Day Trading Options in IRA Accounts

Although individual retirement accounts encourage long-term investing and saving, no rule prohibits short-term trading. Day traders normally buy and sell frequently and exit daily trading without owning any investments. You can shield your option trading from current taxes by using an IRA, but you must follow certain rules.

Options Trading

Option buyers have the right to buy or sell underlying securities or commodities for a set price on or before an expiration date. Option sellers may be forced to sell or buy underlying securities under certain conditions. Option trading varies from low-risk income-producing strategies to high-risk, high-reward gambles. Your trading strategies are limited by the option trading level your broker assigns you.
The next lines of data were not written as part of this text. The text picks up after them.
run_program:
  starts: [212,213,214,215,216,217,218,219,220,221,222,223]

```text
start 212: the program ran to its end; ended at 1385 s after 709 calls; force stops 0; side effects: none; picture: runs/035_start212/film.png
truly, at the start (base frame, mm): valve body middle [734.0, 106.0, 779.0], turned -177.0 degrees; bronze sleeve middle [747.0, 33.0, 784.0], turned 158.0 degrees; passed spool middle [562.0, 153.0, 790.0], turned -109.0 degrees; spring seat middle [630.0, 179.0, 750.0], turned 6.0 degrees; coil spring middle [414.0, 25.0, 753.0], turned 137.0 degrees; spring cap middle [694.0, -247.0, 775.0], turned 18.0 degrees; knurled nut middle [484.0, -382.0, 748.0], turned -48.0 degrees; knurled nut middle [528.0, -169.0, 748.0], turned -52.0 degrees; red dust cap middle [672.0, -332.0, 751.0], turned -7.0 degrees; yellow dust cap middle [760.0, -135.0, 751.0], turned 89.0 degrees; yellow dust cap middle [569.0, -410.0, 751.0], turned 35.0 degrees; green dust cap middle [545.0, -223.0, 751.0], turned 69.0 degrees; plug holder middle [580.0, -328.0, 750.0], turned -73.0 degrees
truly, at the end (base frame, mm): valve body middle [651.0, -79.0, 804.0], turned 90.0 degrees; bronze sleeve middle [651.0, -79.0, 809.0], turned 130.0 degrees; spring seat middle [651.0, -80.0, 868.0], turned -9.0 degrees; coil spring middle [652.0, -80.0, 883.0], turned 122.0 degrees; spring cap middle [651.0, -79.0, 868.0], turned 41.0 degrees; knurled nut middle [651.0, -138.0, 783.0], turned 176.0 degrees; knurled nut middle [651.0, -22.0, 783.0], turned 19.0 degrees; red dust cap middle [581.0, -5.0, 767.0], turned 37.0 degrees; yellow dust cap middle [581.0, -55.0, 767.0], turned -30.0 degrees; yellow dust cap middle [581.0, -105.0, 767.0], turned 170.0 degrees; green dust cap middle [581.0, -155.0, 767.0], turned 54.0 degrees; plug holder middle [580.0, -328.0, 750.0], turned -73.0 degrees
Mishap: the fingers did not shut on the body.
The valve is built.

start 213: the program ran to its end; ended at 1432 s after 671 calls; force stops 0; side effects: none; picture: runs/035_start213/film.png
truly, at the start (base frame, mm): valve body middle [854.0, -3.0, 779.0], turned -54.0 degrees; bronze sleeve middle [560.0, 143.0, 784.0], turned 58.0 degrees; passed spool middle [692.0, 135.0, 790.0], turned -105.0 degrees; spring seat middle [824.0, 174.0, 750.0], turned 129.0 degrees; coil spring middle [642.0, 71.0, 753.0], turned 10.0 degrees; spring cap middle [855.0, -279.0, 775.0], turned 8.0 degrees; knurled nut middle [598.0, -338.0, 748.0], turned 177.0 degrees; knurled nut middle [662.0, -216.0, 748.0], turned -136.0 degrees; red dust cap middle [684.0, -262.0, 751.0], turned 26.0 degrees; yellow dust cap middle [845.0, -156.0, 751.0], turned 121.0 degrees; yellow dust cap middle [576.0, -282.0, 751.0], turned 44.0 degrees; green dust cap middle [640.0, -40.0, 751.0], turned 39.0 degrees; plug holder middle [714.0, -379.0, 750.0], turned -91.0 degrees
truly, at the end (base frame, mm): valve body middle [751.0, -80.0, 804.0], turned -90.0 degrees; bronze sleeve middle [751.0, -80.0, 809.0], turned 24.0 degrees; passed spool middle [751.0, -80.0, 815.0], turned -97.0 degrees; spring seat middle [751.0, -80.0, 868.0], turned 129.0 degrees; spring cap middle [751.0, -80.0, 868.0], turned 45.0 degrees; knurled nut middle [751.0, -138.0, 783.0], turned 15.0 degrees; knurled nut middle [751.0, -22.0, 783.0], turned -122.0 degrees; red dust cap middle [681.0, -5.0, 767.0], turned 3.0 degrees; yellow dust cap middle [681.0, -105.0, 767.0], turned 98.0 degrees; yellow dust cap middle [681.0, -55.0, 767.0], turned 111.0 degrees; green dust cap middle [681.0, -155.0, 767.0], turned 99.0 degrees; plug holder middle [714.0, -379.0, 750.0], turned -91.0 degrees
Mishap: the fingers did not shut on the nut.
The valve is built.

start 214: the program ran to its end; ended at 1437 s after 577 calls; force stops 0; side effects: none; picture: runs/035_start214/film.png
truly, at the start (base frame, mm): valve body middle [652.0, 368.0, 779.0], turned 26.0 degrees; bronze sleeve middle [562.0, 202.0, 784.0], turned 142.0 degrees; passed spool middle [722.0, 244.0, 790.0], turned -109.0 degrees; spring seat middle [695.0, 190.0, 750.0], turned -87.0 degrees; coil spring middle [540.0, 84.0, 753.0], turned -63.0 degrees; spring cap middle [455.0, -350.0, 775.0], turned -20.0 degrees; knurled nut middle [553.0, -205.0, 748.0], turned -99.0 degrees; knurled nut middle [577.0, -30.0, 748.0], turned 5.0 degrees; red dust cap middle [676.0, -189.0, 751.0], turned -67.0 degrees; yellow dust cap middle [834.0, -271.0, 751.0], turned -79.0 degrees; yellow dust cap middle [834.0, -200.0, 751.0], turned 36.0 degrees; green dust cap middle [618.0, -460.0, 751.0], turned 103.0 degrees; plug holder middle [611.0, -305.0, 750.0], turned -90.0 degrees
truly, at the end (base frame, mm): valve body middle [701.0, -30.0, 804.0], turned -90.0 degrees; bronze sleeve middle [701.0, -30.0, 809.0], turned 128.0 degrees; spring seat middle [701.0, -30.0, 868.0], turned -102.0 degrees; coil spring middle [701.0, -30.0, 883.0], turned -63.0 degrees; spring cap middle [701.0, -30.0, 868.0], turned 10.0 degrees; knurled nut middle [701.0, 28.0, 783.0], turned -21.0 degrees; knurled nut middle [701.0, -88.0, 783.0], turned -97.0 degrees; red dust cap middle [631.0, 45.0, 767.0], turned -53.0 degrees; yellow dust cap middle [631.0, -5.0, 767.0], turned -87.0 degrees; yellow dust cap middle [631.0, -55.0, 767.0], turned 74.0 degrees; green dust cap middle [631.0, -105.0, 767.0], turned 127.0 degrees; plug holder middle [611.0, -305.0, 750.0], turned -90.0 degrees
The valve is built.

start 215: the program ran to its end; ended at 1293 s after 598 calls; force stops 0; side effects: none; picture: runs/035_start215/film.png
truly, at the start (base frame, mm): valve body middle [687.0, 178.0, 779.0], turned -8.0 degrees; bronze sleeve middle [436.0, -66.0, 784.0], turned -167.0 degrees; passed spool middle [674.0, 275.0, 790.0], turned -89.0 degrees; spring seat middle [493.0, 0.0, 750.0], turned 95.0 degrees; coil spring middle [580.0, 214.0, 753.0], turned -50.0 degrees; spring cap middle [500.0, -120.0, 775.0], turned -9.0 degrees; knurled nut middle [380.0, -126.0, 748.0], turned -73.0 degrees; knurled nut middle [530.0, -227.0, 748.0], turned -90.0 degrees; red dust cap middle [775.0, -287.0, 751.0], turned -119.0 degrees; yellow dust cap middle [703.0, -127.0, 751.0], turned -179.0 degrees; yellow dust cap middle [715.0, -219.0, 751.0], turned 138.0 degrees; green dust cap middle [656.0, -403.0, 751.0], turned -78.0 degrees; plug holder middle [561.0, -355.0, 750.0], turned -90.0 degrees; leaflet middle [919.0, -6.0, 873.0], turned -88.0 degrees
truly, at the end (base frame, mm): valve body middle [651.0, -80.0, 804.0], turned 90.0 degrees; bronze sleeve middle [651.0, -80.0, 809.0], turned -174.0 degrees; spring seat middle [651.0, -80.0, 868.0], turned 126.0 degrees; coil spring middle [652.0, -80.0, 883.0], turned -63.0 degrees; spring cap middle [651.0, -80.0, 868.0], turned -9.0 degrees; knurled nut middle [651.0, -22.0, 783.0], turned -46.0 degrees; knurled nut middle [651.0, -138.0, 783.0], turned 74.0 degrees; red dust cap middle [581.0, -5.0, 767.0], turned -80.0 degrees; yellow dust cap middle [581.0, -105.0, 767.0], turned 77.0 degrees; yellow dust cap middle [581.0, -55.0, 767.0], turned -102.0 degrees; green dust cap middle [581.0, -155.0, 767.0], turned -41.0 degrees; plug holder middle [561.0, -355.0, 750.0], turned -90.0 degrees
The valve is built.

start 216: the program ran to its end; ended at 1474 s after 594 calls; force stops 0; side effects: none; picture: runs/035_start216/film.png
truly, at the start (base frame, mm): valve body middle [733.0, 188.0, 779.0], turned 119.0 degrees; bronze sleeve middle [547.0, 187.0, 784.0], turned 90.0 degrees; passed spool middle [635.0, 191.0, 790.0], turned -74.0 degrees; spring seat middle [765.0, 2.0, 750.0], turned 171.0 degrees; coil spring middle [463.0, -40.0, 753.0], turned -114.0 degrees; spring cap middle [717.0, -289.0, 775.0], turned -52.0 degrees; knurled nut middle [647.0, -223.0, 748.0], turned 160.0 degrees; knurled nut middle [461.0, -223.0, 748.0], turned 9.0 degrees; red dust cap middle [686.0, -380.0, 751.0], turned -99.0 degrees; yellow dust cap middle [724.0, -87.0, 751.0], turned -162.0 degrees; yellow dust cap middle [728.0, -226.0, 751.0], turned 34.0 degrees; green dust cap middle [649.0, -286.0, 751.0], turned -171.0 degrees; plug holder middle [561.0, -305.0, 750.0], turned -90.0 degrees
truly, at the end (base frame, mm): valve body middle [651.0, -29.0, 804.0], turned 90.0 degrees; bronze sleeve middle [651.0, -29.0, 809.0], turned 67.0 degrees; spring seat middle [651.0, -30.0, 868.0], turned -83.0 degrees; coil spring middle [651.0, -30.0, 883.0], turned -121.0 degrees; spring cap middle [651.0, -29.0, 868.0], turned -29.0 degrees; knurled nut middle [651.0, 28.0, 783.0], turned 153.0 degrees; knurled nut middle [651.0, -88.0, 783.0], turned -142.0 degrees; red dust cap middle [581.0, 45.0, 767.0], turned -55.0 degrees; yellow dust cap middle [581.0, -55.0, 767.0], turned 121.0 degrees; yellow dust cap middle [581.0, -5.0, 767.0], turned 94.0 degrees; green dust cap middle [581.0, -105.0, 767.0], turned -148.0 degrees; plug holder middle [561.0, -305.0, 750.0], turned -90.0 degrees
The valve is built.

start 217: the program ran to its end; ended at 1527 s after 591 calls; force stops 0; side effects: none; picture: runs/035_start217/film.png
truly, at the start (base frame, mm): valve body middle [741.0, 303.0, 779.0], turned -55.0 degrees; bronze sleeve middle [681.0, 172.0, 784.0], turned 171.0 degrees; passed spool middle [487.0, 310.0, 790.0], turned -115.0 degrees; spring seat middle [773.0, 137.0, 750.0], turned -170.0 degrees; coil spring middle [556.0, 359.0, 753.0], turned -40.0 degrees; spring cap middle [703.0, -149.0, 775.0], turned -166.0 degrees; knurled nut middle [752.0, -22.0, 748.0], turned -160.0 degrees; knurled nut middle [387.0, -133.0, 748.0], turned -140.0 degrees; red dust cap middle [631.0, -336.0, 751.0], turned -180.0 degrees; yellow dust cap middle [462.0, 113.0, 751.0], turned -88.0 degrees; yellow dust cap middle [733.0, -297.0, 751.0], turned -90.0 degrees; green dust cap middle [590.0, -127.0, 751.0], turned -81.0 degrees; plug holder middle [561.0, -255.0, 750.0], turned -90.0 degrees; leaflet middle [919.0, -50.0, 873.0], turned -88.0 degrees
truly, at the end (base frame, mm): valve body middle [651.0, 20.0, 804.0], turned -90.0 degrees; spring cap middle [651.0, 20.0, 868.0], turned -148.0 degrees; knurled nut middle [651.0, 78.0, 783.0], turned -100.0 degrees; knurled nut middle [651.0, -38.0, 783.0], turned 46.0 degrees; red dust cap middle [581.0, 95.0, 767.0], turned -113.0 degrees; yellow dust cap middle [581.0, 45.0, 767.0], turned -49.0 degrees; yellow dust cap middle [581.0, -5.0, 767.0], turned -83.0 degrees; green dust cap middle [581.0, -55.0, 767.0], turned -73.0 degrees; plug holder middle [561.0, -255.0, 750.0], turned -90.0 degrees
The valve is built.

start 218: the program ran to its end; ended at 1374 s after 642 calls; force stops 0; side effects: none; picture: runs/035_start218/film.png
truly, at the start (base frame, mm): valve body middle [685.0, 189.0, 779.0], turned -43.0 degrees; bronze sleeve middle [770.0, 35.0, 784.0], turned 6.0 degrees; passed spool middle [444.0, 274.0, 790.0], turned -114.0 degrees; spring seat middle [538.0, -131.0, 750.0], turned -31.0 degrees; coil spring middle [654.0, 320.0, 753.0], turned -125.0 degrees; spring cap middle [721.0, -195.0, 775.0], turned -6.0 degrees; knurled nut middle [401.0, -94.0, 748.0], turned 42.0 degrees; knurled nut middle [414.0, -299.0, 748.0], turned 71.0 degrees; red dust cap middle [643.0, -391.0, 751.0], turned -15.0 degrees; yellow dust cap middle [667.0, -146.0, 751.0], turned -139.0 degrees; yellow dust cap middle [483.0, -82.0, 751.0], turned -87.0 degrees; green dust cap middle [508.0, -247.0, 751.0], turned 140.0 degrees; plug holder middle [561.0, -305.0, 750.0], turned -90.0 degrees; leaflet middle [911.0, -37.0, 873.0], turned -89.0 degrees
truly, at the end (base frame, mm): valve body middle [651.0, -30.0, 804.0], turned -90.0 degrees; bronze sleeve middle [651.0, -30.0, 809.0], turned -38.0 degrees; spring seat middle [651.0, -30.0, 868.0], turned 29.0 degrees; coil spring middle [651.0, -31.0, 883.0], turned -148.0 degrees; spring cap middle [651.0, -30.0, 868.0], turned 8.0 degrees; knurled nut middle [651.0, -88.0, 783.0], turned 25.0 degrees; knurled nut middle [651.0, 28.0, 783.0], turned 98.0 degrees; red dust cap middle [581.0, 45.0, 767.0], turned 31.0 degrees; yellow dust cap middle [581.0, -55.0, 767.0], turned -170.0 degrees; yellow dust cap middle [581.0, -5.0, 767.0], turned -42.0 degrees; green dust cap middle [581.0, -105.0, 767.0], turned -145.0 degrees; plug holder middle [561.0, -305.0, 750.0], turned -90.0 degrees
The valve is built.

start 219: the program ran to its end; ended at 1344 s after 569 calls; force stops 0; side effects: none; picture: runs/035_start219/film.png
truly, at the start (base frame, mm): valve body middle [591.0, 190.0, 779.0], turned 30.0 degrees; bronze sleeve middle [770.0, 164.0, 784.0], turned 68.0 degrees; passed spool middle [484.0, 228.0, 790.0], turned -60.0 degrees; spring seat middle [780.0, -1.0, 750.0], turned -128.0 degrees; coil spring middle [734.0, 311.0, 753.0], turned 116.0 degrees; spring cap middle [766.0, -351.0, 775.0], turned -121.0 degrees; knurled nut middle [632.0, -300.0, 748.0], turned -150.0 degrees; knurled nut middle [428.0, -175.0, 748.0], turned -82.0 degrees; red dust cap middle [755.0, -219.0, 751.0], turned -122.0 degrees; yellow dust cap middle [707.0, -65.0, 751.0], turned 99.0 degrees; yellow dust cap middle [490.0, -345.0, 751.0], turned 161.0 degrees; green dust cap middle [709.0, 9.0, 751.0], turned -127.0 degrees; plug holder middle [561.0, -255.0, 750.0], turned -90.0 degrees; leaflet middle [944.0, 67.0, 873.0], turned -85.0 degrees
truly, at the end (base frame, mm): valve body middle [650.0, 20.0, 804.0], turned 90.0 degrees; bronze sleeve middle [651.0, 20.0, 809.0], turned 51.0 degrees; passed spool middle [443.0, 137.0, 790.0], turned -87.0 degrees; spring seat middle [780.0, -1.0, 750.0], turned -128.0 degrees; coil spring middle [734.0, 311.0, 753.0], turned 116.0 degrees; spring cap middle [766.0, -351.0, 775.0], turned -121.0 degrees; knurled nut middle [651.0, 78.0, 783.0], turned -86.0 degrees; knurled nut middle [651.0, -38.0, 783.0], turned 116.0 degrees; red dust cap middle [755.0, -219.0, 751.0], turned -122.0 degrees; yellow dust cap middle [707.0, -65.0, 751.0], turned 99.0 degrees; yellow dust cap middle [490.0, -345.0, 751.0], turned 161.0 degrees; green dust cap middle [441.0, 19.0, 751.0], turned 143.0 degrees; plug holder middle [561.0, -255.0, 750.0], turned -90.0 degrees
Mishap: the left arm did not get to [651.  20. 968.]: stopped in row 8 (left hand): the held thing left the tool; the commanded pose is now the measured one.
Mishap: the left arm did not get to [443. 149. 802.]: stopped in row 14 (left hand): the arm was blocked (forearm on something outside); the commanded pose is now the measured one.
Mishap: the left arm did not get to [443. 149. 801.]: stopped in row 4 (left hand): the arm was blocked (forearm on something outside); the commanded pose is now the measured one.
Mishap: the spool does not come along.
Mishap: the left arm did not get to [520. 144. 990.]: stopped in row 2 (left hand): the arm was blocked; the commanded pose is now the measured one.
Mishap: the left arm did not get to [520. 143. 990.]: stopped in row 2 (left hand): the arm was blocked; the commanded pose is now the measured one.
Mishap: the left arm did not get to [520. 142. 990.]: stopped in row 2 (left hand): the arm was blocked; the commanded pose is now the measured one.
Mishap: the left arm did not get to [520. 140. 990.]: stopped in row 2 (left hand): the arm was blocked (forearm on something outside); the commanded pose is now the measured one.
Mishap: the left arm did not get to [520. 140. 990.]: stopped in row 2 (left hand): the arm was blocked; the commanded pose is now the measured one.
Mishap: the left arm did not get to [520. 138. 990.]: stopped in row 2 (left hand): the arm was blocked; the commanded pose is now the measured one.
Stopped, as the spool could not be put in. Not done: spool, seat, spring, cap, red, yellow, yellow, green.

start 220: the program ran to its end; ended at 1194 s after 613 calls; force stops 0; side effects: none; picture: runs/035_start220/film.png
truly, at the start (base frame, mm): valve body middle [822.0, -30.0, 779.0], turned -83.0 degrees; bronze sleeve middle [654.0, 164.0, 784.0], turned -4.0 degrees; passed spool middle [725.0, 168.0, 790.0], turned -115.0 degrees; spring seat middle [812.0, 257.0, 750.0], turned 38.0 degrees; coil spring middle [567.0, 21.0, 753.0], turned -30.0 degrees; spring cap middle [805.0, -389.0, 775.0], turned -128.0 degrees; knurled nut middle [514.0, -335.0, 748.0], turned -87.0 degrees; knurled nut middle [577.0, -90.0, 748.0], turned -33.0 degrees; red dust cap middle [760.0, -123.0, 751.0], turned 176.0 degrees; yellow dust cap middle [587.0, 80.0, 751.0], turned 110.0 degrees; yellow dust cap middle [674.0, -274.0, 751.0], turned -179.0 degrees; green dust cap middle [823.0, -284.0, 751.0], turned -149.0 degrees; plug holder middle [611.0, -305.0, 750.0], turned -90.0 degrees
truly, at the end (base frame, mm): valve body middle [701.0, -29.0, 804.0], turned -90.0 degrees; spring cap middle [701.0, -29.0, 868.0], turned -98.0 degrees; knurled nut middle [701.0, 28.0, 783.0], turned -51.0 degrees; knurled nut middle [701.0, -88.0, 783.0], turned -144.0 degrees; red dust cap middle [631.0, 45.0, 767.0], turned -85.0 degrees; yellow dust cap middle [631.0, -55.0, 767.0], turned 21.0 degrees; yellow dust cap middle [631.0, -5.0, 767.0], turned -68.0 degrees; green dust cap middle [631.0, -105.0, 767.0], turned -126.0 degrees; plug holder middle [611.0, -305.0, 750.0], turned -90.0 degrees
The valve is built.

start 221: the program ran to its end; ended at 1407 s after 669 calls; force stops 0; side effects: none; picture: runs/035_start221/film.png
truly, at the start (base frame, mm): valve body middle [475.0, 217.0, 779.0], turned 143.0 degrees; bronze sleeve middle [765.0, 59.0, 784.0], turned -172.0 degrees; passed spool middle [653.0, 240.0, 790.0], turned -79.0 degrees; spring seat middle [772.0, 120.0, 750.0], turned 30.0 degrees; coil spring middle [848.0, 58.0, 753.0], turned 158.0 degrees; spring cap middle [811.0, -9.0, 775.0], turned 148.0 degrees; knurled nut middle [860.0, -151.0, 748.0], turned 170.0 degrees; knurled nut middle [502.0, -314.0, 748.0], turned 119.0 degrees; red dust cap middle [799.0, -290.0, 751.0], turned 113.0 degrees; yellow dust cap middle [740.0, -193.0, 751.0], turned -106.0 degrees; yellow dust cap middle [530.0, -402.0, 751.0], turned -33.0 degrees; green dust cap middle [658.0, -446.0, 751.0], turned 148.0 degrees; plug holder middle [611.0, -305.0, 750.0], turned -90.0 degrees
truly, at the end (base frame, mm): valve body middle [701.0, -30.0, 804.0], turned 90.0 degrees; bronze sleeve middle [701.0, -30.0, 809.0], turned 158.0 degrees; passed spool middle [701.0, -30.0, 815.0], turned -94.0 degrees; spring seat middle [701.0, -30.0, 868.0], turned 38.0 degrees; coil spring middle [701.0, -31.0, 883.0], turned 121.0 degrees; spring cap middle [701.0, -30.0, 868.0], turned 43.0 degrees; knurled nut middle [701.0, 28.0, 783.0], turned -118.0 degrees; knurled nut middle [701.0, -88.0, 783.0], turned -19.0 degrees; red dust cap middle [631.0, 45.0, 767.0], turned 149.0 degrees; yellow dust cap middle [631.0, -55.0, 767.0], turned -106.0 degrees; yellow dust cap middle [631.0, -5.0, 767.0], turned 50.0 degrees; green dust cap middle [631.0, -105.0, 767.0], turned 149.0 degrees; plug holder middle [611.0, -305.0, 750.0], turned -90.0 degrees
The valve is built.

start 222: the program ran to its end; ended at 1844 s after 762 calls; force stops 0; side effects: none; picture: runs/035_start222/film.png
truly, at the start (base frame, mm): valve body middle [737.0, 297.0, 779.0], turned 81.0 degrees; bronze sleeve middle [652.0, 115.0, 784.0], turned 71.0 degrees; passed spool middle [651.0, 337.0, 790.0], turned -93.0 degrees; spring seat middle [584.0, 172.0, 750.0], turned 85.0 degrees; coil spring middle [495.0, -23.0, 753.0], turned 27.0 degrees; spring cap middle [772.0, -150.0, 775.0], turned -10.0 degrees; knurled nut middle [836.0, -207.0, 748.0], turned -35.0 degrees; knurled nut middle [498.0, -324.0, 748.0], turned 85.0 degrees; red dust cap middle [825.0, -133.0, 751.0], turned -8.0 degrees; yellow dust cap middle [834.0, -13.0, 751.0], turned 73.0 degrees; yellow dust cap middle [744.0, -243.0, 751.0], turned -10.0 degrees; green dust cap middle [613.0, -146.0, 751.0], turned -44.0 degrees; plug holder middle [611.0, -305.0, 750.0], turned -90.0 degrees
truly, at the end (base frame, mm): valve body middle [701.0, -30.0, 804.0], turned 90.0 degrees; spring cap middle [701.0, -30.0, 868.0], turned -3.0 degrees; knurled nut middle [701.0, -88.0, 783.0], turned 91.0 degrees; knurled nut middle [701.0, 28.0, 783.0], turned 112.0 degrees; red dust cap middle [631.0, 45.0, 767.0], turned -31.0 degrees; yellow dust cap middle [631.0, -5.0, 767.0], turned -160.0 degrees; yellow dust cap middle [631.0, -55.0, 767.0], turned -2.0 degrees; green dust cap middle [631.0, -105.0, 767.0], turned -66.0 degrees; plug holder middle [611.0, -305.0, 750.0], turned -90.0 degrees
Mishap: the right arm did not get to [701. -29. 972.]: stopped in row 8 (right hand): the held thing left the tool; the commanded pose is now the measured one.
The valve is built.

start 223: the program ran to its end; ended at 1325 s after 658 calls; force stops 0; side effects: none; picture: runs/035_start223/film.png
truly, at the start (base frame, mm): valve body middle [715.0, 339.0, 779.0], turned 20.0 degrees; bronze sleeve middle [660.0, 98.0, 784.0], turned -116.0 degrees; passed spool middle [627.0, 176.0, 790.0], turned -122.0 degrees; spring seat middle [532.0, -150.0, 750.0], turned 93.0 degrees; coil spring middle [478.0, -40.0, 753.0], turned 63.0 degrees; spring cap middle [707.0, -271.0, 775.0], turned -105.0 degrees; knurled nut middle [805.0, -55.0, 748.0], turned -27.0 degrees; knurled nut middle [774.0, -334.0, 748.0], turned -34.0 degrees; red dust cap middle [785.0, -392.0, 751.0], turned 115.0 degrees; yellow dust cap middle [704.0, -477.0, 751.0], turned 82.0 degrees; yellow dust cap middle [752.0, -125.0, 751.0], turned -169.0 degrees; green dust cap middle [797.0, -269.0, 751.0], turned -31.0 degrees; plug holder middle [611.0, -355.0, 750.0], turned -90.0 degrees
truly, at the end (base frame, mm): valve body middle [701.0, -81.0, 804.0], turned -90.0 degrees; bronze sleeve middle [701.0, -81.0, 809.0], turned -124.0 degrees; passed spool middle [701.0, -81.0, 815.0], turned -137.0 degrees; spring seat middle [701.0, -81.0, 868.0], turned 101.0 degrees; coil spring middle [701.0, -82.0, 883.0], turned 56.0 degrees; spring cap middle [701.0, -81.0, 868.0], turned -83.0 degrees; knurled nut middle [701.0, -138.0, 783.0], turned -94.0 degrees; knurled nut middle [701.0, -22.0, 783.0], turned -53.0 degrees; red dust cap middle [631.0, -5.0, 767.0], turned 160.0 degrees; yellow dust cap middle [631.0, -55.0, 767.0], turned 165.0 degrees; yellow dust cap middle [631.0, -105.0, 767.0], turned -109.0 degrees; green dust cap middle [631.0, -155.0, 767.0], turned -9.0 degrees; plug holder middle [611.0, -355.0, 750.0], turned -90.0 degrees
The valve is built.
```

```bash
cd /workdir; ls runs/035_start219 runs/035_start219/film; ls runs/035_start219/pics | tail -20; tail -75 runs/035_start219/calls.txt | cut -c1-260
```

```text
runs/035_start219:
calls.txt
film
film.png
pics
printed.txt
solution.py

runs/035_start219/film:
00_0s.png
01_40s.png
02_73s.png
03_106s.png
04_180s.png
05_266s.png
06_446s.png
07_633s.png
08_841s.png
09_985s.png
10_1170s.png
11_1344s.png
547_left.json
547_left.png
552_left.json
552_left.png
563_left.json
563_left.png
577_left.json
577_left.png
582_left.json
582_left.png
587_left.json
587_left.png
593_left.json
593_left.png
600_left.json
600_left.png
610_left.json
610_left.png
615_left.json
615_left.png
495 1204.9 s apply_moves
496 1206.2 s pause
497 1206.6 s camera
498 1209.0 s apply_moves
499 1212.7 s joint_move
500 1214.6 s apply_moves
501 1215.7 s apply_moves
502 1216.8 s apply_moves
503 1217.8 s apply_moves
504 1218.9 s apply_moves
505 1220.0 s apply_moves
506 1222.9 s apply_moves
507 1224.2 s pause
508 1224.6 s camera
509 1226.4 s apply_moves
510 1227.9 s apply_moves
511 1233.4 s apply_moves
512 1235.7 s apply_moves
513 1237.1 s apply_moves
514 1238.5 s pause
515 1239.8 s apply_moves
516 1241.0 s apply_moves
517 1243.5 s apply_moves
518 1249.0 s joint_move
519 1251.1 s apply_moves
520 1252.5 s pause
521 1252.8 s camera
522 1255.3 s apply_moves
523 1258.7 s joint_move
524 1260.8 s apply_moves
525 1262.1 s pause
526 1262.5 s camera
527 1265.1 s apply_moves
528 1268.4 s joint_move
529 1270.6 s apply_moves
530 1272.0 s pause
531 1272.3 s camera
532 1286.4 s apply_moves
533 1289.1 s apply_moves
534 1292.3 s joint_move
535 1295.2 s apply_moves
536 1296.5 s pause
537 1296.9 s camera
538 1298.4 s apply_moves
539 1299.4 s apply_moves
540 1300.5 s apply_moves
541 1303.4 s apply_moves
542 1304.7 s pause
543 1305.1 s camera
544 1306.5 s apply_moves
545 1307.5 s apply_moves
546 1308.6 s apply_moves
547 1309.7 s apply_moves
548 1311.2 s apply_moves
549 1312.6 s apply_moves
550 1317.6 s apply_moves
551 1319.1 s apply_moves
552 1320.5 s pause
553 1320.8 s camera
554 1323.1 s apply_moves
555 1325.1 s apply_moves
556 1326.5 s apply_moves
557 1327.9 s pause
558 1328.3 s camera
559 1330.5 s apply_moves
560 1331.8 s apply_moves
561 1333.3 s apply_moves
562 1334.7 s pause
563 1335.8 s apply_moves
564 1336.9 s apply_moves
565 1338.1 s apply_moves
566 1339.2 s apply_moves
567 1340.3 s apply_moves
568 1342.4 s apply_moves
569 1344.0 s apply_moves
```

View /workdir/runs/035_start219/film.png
Certain option trades can lose more than your original investment, leading to a negative account balance that is, in effect, a loan from your broker. IRAs aren't allowed to use these trading levels.

Prohibited Transactions

The Internal Revenue Service bans you from borrowing from your IRA or pledging it to secure a loan. This means that your IRA can’t use trading margin, which is money a broker lends to help pay for investments. You can make option trades that might result in a negative account balance, but only in a margin account. Therefore, if you day trade options in your IRA, you are limited to trades that your broker permits in a cash account. For example, you can’t sell naked options in an IRA.

Freeriding

The U.S. Federal Reserve Board’s Regulation T prohibits a practice called “freeriding” that occurs when you sell a security in a cash account before you pay for it. This can cramp a day-trader’s style because you must wait three days to receive any money from an option trade. This delay is a result of the three-day settlement period used for U.S. trading. An IRA account is normally allowed to buy securities using money that hasn't settled, even though this is a mild form of margin. Rapid-fire day trading might cause you to buy and sell options with unsettled money, resulting in a freeriding violation.

Example of Freeriding

Suppose you buy an option in the morning and sell it in the afternoon. You then buy another option even though your account’s cash balance is less than the purchase price. You broker will let you to do this based on the money you’ll be receiving when the first option settles in three days. However, if you sell the second option before the first one settles, you've violated the freeriding regulation. Your broker will freeze your cash account for 90 days. You can still trade in a frozen account, but you must shell out the cash upfront.